Evidence might be brought forward against the belief in God but the religious man could reply there was a chance (however small it might appear) that he was right, and on the strength of this chance and by the demands of his passional nature, he intended to regulate his life on the assumption that the religious hypothesis was the true one.
R H Thouless

Thouless is at least honest if this is the basis of his belief, but it ought not to be good enough for a scientist. Scientists do not accept things on the basis of incalculably tiny possibilities, but rather begin with skepticism about such things precisely to exclude the unlikely from pressing into their time and wasting it. Nor should this argument be good enough for anyone religiously inclined because it is a gamble, and not even a good one, and religious folk have always set themselves against gambling as irresponsible and ungodly. A great scientist, Einstein, said God does not play dice, but evidently Christians think He does! Moreover, anyone who nevertheless based their life on this argument with its low possibility of success, ought to be more circumspect about foisting this weakly held belief on to others.

Thouless ends up justifying his unscientific belief on the ground that it rationalises experiences. Yet the experiences discussed in his book are all capable of a full explanation by psychology without any recourse to God. The myth of God might rationalize all of the experiences he discusses but it is not needed and it is no good. He even claims that the rationalization is validated because it explains more than one type of experience:

When different experiences covering a wide range of rationalizations, which are all essentially the same, the probability of error is less.

It is absurd and fallacious. The hypothesis of God explains everything, and at one time when religion was all powerful, it did in practice. Strange that it coincided with the times of utmost misery in the depths of the Dark Ages. God is not an explanation. You might as well say the hypothesis of Humpty Dumpty explains everything. It explains nothing.

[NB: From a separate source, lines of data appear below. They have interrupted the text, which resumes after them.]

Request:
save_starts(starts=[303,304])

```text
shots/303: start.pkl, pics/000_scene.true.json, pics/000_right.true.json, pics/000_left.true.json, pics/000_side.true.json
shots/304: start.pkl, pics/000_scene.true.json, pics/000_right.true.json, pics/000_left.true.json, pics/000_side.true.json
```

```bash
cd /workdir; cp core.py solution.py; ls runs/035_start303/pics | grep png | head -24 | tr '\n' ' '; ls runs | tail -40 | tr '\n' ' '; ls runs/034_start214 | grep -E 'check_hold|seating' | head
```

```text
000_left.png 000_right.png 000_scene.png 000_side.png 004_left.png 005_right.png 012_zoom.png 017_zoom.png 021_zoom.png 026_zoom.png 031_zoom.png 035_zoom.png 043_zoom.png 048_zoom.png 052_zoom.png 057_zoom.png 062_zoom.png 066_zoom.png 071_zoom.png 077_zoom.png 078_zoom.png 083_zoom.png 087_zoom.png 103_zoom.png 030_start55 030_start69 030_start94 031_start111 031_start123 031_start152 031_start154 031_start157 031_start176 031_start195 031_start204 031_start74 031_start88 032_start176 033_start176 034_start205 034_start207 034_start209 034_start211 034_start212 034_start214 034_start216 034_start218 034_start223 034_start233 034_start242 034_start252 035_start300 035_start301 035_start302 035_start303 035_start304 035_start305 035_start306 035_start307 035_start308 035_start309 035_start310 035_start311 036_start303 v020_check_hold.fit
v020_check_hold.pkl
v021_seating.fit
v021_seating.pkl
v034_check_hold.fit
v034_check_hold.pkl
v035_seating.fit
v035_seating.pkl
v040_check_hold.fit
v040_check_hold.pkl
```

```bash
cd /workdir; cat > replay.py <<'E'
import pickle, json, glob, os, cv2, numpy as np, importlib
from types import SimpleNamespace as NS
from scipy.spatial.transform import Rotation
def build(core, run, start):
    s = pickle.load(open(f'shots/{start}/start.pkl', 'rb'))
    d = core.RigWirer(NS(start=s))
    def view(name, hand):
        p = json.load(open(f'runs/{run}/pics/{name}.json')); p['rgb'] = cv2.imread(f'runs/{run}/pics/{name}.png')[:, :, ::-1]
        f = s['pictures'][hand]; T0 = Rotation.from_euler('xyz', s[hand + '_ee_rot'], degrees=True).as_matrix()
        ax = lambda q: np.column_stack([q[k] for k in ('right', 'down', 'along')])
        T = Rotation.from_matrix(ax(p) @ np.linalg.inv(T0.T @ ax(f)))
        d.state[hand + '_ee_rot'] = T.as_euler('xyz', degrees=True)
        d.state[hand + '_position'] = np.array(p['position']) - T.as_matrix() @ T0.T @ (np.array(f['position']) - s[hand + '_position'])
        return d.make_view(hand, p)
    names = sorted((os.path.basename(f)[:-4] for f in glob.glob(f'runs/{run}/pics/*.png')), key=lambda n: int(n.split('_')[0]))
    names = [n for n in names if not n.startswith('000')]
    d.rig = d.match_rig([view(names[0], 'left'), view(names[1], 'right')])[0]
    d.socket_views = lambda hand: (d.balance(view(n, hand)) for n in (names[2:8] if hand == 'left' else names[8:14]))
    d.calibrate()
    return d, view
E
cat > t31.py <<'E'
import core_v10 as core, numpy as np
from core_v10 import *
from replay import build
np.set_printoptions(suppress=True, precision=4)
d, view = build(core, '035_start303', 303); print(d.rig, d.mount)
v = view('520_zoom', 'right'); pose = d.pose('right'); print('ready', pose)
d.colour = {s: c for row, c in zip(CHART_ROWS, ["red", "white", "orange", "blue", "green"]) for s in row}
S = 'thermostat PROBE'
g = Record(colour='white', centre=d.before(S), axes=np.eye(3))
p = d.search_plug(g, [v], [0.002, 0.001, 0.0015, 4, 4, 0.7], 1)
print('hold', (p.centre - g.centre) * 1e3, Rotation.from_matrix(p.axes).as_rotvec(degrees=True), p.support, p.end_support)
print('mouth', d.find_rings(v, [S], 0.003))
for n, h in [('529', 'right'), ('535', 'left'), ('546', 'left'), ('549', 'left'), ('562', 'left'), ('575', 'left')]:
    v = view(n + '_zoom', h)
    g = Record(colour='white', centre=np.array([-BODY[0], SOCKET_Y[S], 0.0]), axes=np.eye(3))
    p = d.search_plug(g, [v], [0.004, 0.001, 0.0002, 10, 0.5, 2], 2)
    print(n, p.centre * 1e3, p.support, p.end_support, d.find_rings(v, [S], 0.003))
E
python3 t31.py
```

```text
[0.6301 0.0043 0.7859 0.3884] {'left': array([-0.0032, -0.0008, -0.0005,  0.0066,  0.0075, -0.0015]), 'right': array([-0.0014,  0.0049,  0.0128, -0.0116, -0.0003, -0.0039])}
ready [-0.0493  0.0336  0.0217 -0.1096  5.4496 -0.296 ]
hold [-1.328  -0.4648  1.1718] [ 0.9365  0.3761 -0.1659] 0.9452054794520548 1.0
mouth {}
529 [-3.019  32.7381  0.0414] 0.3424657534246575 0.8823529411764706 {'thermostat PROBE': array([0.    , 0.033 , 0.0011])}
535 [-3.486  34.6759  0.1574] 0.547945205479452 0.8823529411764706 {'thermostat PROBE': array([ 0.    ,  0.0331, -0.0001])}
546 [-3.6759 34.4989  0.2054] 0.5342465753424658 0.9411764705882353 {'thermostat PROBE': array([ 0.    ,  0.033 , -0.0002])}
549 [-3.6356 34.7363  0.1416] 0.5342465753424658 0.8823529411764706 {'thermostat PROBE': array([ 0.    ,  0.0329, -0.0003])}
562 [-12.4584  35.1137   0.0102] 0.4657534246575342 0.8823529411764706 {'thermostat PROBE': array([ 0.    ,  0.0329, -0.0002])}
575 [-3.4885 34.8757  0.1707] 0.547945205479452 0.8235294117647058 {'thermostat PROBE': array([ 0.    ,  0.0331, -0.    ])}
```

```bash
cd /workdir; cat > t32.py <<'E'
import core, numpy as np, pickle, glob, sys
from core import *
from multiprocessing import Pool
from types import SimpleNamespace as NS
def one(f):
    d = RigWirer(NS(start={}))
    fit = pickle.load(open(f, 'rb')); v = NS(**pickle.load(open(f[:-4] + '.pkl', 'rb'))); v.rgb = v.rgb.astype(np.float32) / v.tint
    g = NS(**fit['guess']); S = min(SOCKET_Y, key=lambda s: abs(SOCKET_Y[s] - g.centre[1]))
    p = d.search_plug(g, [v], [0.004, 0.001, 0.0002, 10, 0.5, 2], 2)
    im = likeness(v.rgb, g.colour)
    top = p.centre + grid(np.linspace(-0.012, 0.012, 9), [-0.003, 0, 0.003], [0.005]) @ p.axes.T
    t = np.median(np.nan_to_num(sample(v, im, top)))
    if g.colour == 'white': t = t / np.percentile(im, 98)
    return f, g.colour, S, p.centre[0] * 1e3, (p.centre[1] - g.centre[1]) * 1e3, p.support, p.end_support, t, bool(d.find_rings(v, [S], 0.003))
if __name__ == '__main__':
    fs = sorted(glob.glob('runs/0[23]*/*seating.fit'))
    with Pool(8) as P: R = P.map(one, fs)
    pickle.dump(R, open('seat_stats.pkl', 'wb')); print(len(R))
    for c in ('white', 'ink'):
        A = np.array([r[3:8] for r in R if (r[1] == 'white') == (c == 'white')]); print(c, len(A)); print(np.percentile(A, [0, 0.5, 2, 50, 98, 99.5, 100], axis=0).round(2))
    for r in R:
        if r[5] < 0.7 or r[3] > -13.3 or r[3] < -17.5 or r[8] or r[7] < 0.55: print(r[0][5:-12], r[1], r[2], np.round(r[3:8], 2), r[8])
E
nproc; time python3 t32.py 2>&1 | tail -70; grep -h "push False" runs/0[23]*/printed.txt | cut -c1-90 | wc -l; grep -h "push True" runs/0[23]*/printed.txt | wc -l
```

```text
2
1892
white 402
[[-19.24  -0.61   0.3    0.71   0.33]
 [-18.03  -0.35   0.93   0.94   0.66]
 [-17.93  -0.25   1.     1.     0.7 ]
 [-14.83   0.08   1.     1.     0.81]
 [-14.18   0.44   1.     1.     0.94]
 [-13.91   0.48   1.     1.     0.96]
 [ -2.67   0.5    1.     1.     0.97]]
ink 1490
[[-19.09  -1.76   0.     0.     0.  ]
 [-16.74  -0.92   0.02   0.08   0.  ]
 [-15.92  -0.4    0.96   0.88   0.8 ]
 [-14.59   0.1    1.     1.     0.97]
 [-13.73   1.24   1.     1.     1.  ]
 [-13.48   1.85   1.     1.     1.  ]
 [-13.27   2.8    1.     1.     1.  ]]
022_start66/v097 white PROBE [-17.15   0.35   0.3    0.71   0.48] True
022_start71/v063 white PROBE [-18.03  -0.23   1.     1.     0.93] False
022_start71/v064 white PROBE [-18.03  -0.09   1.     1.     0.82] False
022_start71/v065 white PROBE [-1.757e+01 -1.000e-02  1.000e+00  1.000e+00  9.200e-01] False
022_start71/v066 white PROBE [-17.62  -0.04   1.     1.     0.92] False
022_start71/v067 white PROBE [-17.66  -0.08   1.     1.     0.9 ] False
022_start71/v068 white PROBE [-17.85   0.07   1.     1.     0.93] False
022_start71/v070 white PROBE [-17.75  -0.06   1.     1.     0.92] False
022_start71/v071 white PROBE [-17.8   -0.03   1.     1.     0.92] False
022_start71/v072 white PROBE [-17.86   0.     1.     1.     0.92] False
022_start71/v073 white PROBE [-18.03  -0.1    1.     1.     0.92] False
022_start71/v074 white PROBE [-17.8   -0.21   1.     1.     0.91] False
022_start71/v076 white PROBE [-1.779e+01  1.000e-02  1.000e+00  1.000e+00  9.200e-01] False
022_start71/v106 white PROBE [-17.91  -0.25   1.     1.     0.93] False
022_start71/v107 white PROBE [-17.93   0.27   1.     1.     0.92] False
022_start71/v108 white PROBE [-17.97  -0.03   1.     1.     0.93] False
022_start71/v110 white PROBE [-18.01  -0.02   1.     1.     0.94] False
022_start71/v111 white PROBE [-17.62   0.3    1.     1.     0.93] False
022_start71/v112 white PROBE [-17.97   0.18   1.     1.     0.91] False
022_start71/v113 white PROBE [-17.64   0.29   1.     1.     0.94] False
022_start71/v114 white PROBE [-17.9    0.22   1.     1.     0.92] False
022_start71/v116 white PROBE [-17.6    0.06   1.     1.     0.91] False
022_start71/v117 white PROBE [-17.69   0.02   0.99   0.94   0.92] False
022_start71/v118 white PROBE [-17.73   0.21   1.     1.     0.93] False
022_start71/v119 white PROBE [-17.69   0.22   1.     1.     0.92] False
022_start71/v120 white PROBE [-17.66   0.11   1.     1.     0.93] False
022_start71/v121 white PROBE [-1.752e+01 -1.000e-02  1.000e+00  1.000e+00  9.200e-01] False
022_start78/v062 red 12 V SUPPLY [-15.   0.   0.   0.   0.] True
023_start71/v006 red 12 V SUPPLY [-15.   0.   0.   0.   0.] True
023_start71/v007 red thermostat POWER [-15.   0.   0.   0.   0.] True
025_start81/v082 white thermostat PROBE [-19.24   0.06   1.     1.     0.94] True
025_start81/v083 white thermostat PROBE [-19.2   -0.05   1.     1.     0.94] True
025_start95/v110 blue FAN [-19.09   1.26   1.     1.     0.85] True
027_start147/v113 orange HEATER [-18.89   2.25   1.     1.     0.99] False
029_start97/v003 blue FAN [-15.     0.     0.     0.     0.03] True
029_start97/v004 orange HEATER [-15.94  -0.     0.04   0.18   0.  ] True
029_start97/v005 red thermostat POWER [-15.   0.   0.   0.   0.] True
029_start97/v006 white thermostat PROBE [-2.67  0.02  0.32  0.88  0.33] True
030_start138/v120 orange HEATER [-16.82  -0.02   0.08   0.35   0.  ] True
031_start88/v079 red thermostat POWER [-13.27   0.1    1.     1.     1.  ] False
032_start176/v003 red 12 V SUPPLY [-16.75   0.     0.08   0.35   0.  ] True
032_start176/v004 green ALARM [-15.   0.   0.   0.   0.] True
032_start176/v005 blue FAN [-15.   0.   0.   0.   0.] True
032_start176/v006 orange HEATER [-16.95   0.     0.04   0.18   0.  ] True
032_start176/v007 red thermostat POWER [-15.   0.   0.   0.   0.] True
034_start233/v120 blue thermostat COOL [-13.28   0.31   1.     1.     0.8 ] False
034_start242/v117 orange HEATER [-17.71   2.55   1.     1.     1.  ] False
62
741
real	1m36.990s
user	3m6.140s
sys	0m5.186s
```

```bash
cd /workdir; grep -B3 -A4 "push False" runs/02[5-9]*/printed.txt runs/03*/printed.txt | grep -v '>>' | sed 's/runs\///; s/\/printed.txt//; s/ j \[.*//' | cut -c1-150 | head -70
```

If there were extra-human sources of knowledge and superhuman sources of human power, their existence should, it seems, have become increasingly evident. Yet the converse is apparently true. The supernatural world of the savage has become a natural world to civilized man. The miraculous of yesterday is the explicable of to-day. In religious lives accessible to psychological investigation, nothing requiring the admission of superhuman influences has been found. There is nothing… not a desire, not a feeling, not a thought, not a vision, not an illumination, that can seriously make us look to transcendent causes.
Leuba, A Psychological Study of Religion

Any supernatural figure can be invented to do something but it is an invention, not an explanation. Thouless has shown that the facts of religion, whether personal or social, can be explained without needing God. He tries to preserve God by the usual Christian special pleading. His emotional desperation is plain and surely sad for it is not clever desperation. All it demonstrates is the power of religious conviction, usually brought on by childhood indoctrination, to hold people against all reason. Religion is a neurosis that society does not consider pathological, and the reason is that it has obvious political value.

Pros and Cons of Christianity

Christians claim they make people better, meaning more socially adjusted. The evidence on this is mixed, perhaps because it is true only of some people. The church constantly emphasises that its devotees are servants or, properly, slaves of God, and Marx saw in this a deliberate attempt to reduce worshippers’ self-esteem. The aim is to make the believer think of themselves as dependent. Freud saw religious belief as a refusal to face reality, and its substitution for reality of a fantasy means that believers are less sure, more dependent, less adequate and less assertive in real life, whilst being prone to guilt and anxiety. Only in missionary mode do they recover their confidence.

The evidence, however, especially among older people registers benefits too. Regular church attenders often have better physical health and are less suicidal than the average. Partly, this is because they are less inclined to use abusive substances like cigarettes, alcohol and drugs. Mutual support among church members—the community aspect—is also a positive influence of religion. Against these, religious devotion leads to a narrowing of perspective, appearing as authoritarianism and dogmatism.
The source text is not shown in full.